But on a hot Saturday afternoon in early April, a different kind of crowd filled the town’s sunny streets. The farm-labor advocacy group Coalition of Immokalee Workers, representing tomato pickers, had convened several hundred farmworkers and activists for a march. Holding red tomato-shaped signs that said “Respeto” and “Dignidad,” they made their way past the opulent boutiques and hulking resorts, chanting, “Get up, get down, fair food has come to town.” The pickers normally toil two hours inland from Palm Beach, in fields that produce two-thirds of the country’s winter tomatoes. On this day, they had traveled to the coast to target one of the island’s reigning masters of the universe: billionaire Nelson Peltz. 

If you’ve heard of Peltz, it’s likely because he made tabloid headlines recently for the wedding of his daughter Nicola to Brooklyn Beckham, son of soccer legend David Beckham and Victoria “Posh Spice” Beckham, at Peltz’s $94.9 million Palm Beach mansion. Peltz, a Trump supporter worth $1.6 billion, has drawn the ire of the CIW because he chairs the board of Wendy’s; the hedge fund he co-founded, Trian Partners, holds an 11.5 percent stake in the square-burger giant. (Several past and current Trian execs also serve on Wendy’s 11-person board, including Peltz’s son, Matthew.)

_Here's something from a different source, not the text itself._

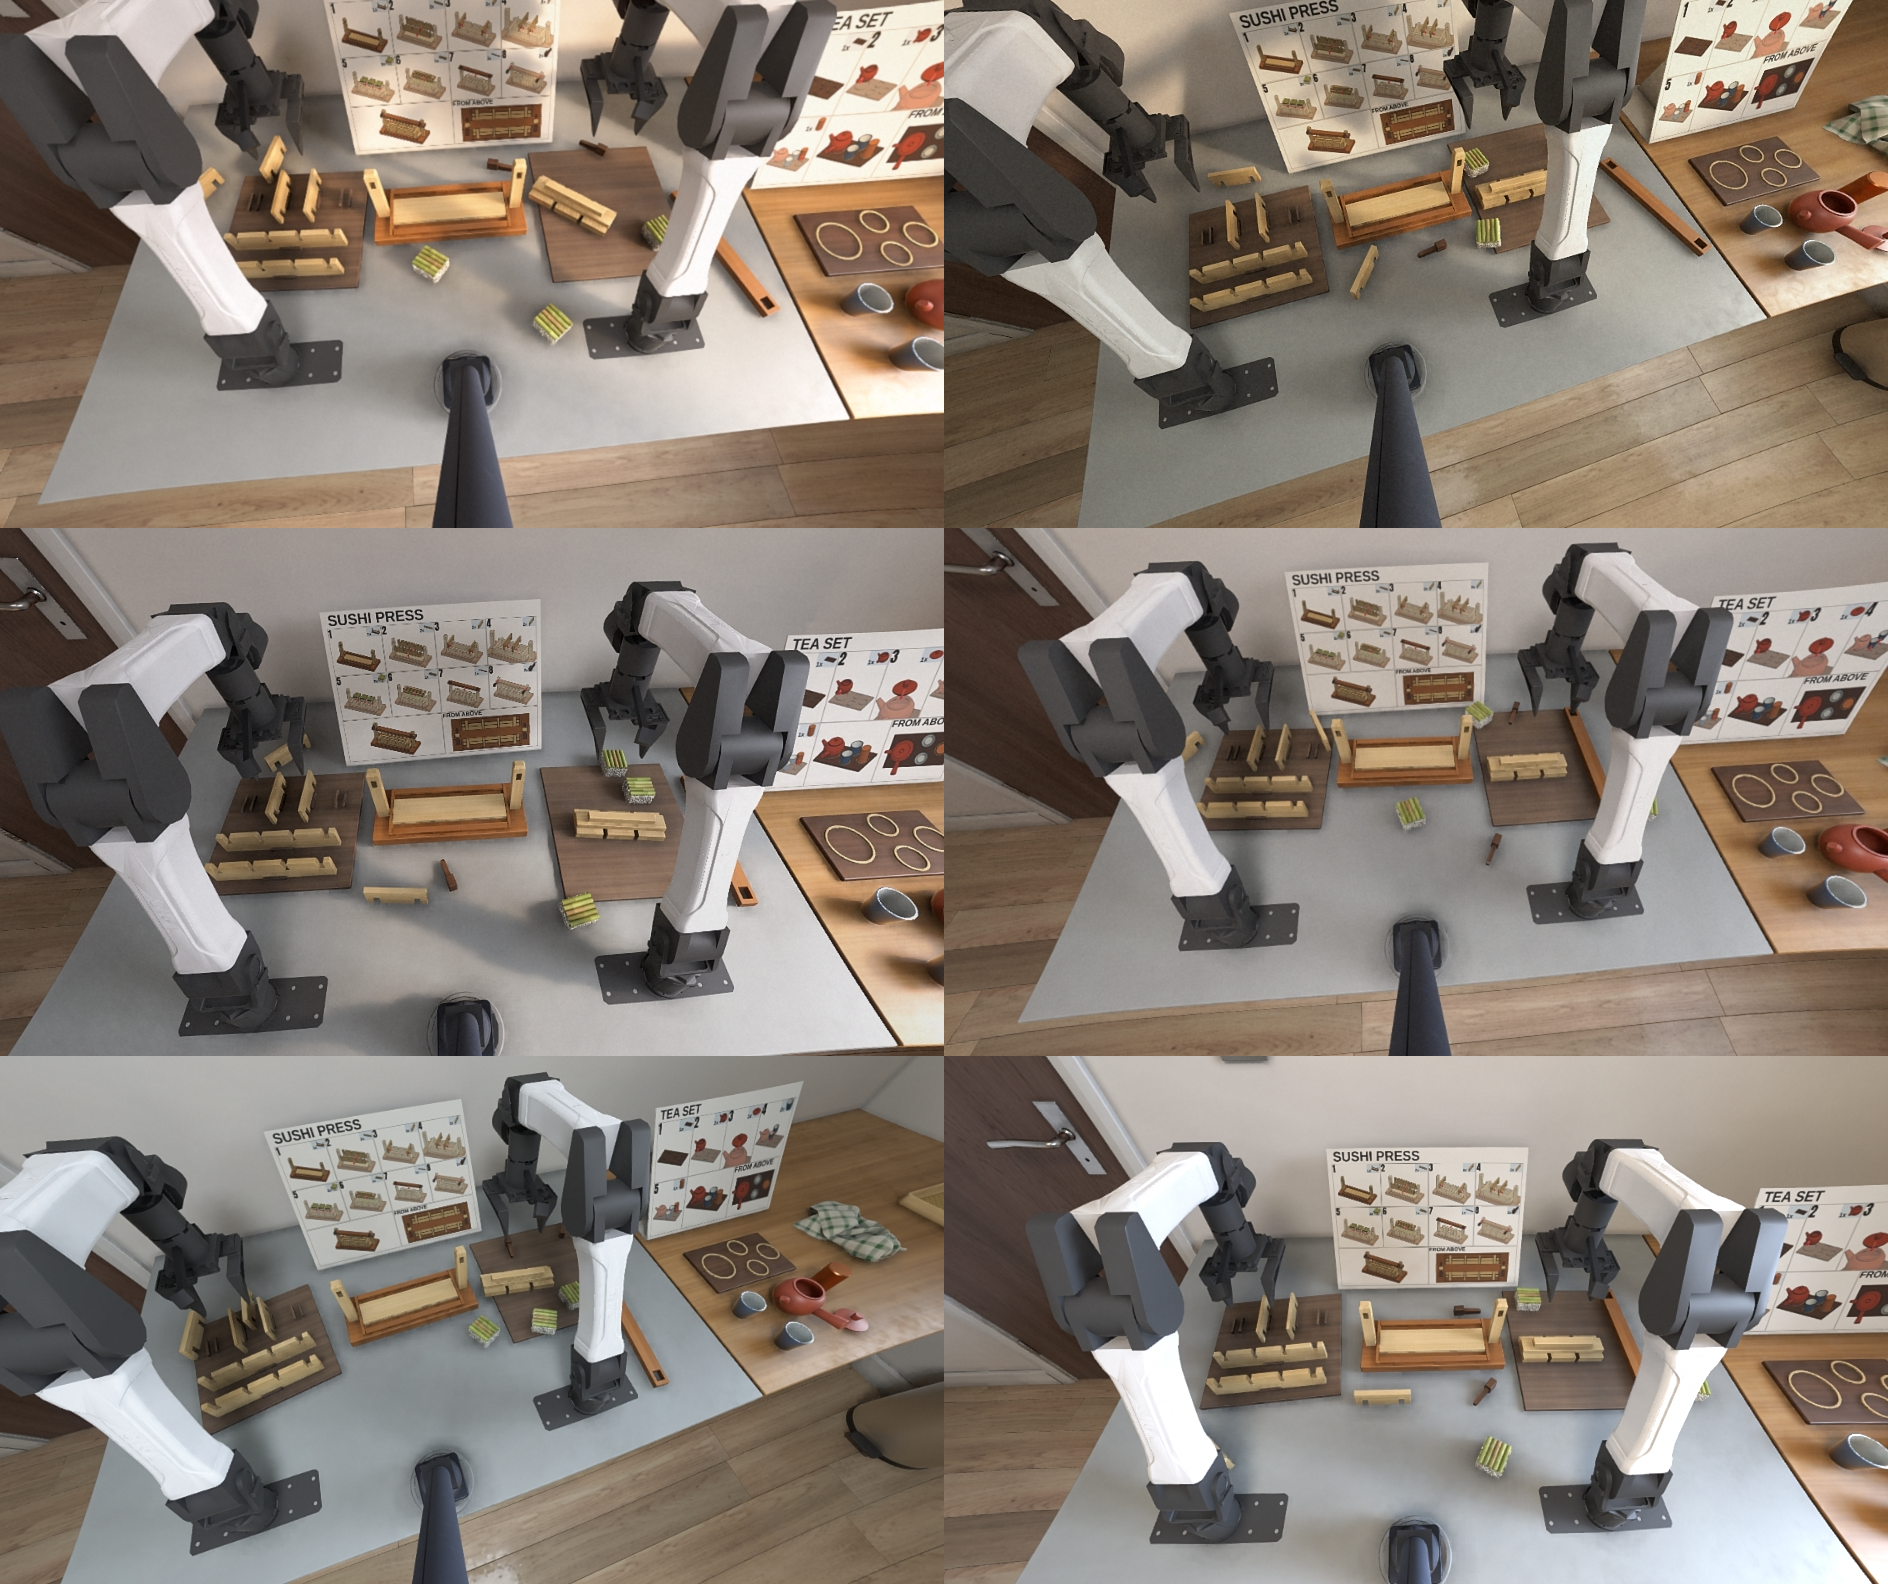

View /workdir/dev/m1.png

Wendy’s is an outlier among the United States’ five biggest fast-food companies: It’s the only one that has refused to sign on to CIW’s Fair Food Program, a worker-driven initiative that ensures pickers get a bonus on top of their poverty wages and that their farm employers abide by a code of conduct. (Wendy’s said in an emailed statement that it won’t join the program because it sources its tomatoes from greenhouses and has its own code of conduct.)

Vera Chang

The Fair Food Program, launched by the CIW in 2011, has been an essential safeguard in a state that has all but banished unions. On top of its commitment to fair wages, the program employs third-party monitoring to prevent abuses in the field, which can include sexual harassment, stolen wages, denial of breaks, and even outright slavery. Since 2016, the CIW has urged consumers to boycott Wendy’s until it joins. While that effort has yet to bear fruit—Wendy’s officials and Peltz’s team have refused to even meet with the group—the same strategy has succeeded in pushing other big tomato buyers to commit. In 2005, Yum! Brands (Taco Bell, Pizza Hut, KFC) became the first to sign. Since then, Subway, McDonald’s, Chipotle, and Burger King have all joined, in some cases after protracted battles, as have retailers Trader Joe’s, Walmart, and Whole Foods.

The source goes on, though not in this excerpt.